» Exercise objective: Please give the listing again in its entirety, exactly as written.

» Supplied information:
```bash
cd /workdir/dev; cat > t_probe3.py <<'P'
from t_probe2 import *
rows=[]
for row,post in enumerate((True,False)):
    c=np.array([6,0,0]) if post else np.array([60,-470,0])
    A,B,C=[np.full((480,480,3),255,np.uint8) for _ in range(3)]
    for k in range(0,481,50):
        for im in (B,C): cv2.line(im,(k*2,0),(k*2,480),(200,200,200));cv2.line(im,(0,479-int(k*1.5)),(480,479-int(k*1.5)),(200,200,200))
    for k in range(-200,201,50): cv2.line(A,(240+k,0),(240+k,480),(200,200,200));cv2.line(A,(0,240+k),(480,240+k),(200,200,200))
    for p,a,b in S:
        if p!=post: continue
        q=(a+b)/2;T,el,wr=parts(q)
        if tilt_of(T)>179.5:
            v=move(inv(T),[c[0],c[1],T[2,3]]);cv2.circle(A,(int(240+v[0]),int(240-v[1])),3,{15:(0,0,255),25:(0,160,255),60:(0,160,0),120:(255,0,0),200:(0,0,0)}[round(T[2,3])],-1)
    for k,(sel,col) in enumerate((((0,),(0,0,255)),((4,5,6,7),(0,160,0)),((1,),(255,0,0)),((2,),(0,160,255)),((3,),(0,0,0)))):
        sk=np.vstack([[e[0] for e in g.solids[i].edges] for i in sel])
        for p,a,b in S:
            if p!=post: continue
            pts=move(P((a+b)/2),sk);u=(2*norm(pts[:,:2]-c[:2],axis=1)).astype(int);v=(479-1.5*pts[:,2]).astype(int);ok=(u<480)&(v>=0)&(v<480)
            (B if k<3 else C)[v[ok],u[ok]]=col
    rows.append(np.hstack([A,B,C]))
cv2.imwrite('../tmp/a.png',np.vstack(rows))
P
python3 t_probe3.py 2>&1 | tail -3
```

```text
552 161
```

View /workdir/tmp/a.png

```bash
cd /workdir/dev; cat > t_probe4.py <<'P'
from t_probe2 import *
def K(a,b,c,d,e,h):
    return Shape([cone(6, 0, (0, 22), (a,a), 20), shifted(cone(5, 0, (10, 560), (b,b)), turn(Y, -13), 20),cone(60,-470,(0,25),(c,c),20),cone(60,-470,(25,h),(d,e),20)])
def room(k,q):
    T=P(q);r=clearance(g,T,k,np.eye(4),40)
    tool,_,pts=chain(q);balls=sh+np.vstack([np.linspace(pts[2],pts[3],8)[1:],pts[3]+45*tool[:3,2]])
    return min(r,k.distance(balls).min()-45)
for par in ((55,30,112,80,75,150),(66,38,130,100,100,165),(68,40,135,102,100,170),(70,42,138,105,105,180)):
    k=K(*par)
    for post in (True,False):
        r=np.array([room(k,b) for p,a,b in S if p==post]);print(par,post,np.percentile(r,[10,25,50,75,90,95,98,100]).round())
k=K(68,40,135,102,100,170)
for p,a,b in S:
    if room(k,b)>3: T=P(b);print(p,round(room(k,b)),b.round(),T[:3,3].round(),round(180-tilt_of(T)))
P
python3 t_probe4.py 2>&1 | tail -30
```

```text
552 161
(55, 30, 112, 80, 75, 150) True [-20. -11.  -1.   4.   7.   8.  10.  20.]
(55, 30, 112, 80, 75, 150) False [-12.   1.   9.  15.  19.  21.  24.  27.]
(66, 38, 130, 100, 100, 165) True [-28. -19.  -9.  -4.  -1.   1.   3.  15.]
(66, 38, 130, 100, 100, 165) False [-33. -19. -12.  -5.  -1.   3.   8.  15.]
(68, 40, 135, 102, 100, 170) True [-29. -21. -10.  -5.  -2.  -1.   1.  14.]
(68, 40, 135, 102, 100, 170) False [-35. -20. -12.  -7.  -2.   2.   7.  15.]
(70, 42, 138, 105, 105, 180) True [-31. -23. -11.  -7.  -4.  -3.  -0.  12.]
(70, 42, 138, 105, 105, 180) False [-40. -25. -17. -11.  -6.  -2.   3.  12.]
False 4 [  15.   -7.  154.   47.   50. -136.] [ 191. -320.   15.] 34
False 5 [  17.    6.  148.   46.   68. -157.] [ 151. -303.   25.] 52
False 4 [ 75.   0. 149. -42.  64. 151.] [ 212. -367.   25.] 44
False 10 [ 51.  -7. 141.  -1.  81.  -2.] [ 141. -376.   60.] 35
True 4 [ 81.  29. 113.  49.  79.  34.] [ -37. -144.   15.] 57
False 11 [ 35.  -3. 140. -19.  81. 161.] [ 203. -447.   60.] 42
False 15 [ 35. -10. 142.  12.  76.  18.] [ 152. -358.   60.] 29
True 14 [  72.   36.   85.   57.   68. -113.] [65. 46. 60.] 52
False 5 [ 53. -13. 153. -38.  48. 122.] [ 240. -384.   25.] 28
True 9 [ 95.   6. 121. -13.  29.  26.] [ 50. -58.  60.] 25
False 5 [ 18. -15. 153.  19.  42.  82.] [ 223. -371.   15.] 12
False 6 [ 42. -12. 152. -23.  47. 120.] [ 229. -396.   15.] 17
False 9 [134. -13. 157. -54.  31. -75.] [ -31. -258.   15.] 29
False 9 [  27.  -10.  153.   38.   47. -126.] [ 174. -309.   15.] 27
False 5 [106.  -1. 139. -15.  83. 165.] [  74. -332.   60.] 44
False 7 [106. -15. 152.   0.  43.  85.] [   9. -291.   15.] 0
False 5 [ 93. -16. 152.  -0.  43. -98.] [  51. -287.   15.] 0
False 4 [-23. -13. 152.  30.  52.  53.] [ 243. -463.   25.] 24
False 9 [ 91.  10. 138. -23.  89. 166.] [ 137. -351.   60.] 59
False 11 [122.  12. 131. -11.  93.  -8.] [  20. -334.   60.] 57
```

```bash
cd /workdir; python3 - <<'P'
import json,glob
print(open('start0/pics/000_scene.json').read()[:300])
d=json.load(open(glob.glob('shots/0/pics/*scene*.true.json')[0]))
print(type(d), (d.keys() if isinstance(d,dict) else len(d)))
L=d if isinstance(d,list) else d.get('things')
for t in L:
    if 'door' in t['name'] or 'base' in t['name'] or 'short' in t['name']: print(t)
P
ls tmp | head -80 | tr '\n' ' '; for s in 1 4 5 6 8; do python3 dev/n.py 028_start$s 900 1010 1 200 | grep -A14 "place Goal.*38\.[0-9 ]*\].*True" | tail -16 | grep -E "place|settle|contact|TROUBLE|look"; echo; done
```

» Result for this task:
```bash
cd /workdir/dev; cat > t_probe3.py <<'P'
from t_probe2 import *
rows=[]
for row,post in enumerate((True,False)):
    c=np.array([6,0,0]) if post else np.array([60,-470,0])
    A,B,C=[np.full((480,480,3),255,np.uint8) for _ in range(3)]
    for k in range(0,481,50):
        for im in (B,C): cv2.line(im,(k*2,0),(k*2,480),(200,200,200));cv2.line(im,(0,479-int(k*1.5)),(480,479-int(k*1.5)),(200,200,200))
    for k in range(-200,201,50): cv2.line(A,(240+k,0),(240+k,480),(200,200,200));cv2.line(A,(0,240+k),(480,240+k),(200,200,200))
    for p,a,b in S:
        if p!=post: continue
        q=(a+b)/2;T,el,wr=parts(q)
        if tilt_of(T)>179.5:
            v=move(inv(T),[c[0],c[1],T[2,3]]);cv2.circle(A,(int(240+v[0]),int(240-v[1])),3,{15:(0,0,255),25:(0,160,255),60:(0,160,0),120:(255,0,0),200:(0,0,0)}[round(T[2,3])],-1)
    for k,(sel,col) in enumerate((((0,),(0,0,255)),((4,5,6,7),(0,160,0)),((1,),(255,0,0)),((2,),(0,160,255)),((3,),(0,0,0)))):
        sk=np.vstack([[e[0] for e in g.solids[i].edges] for i in sel])
        for p,a,b in S:
            if p!=post: continue
            pts=move(P((a+b)/2),sk);u=(2*norm(pts[:,:2]-c[:2],axis=1)).astype(int);v=(479-1.5*pts[:,2]).astype(int);ok=(u<480)&(v>=0)&(v<480)
            (B if k<3 else C)[v[ok],u[ok]]=col
    rows.append(np.hstack([A,B,C]))
cv2.imwrite('../tmp/a.png',np.vstack(rows))
P
python3 t_probe3.py 2>&1 | tail -3
```

```text
552 161
```

View /workdir/tmp/a.png

```bash
cd /workdir/dev; cat > t_probe4.py <<'P'
from t_probe2 import *
def K(a,b,c,d,e,h):
    return Shape([cone(6, 0, (0, 22), (a,a), 20), shifted(cone(5, 0, (10, 560), (b,b)), turn(Y, -13), 20),cone(60,-470,(0,25),(c,c),20),cone(60,-470,(25,h),(d,e),20)])
def room(k,q):
    T=P(q);r=clearance(g,T,k,np.eye(4),40)
    tool,_,pts=chain(q);balls=sh+np.vstack([np.linspace(pts[2],pts[3],8)[1:],pts[3]+45*tool[:3,2]])
    return min(r,k.distance(balls).min()-45)
for par in ((55,30,112,80,75,150),(66,38,130,100,100,165),(68,40,135,102,100,170),(70,42,138,105,105,180)):
    k=K(*par)
    for post in (True,False):
        r=np.array([room(k,b) for p,a,b in S if p==post]);print(par,post,np.percentile(r,[10,25,50,75,90,95,98,100]).round())
k=K(68,40,135,102,100,170)
for p,a,b in S:
    if room(k,b)>3: T=P(b);print(p,round(room(k,b)),b.round(),T[:3,3].round(),round(180-tilt_of(T)))
P
python3 t_probe4.py 2>&1 | tail -30
```

```text
552 161
(55, 30, 112, 80, 75, 150) True [-20. -11.  -1.   4.   7.   8.  10.  20.]
(55, 30, 112, 80, 75, 150) False [-12.   1.   9.  15.  19.  21.  24.  27.]
(66, 38, 130, 100, 100, 165) True [-28. -19.  -9.  -4.  -1.   1.   3.  15.]
(66, 38, 130, 100, 100, 165) False [-33. -19. -12.  -5.  -1.   3.   8.  15.]
(68, 40, 135, 102, 100, 170) True [-29. -21. -10.  -5.  -2.  -1.   1.  14.]
(68, 40, 135, 102, 100, 170) False [-35. -20. -12.  -7.  -2.   2.   7.  15.]
(70, 42, 138, 105, 105, 180) True [-31. -23. -11.  -7.  -4.  -3.  -0.  12.]
(70, 42, 138, 105, 105, 180) False [-40. -25. -17. -11.  -6.  -2.   3.  12.]
False 4 [  15.   -7.  154.   47.   50. -136.] [ 191. -320.   15.] 34
False 5 [  17.    6.  148.   46.   68. -157.] [ 151. -303.   25.] 52
False 4 [ 75.   0. 149. -42.  64. 151.] [ 212. -367.   25.] 44
False 10 [ 51.  -7. 141.  -1.  81.  -2.] [ 141. -376.   60.] 35
True 4 [ 81.  29. 113.  49.  79.  34.] [ -37. -144.   15.] 57
False 11 [ 35.  -3. 140. -19.  81. 161.] [ 203. -447.   60.] 42
False 15 [ 35. -10. 142.  12.  76.  18.] [ 152. -358.   60.] 29
True 14 [  72.   36.   85.   57.   68. -113.] [65. 46. 60.] 52
False 5 [ 53. -13. 153. -38.  48. 122.] [ 240. -384.   25.] 28
True 9 [ 95.   6. 121. -13.  29.  26.] [ 50. -58.  60.] 25
False 5 [ 18. -15. 153.  19.  42.  82.] [ 223. -371.   15.] 12
False 6 [ 42. -12. 152. -23.  47. 120.] [ 229. -396.   15.] 17
False 9 [134. -13. 157. -54.  31. -75.] [ -31. -258.   15.] 29
False 9 [  27.  -10.  153.   38.   47. -126.] [ 174. -309.   15.] 27
False 5 [106.  -1. 139. -15.  83. 165.] [  74. -332.   60.] 44
False 7 [106. -15. 152.   0.  43.  85.] [   9. -291.   15.] 0
False 5 [ 93. -16. 152.  -0.  43. -98.] [  51. -287.   15.] 0
False 4 [-23. -13. 152.  30.  52.  53.] [ 243. -463.   25.] 24
False 9 [ 91.  10. 138. -23.  89. 166.] [ 137. -351.   60.] 59
False 11 [122.  12. 131. -11.  93.  -8.] [  20. -334.   60.] 57
```

```bash
cd /workdir; python3 - <<'P'
import json,glob
print(open('start0/pics/000_scene.json').read()[:300])
d=json.load(open(glob.glob('shots/0/pics/*scene*.true.json')[0]))
print(type(d), (d.keys() if isinstance(d,dict) else len(d)))
L=d if isinstance(d,list) else d.get('things')
for t in L:
    if 'door' in t['name'] or 'base' in t['name'] or 'short' in t['name']: print(t)
P
ls tmp | head -80 | tr '\n' ' '; for s in 1 4 5 6 8; do python3 dev/n.py 028_start$s 900 1010 1 200 | grep -A14 "place Goal.*38\.[0-9 ]*\].*True" | tail -16 | grep -E "place|settle|contact|TROUBLE|look"; echo; done
```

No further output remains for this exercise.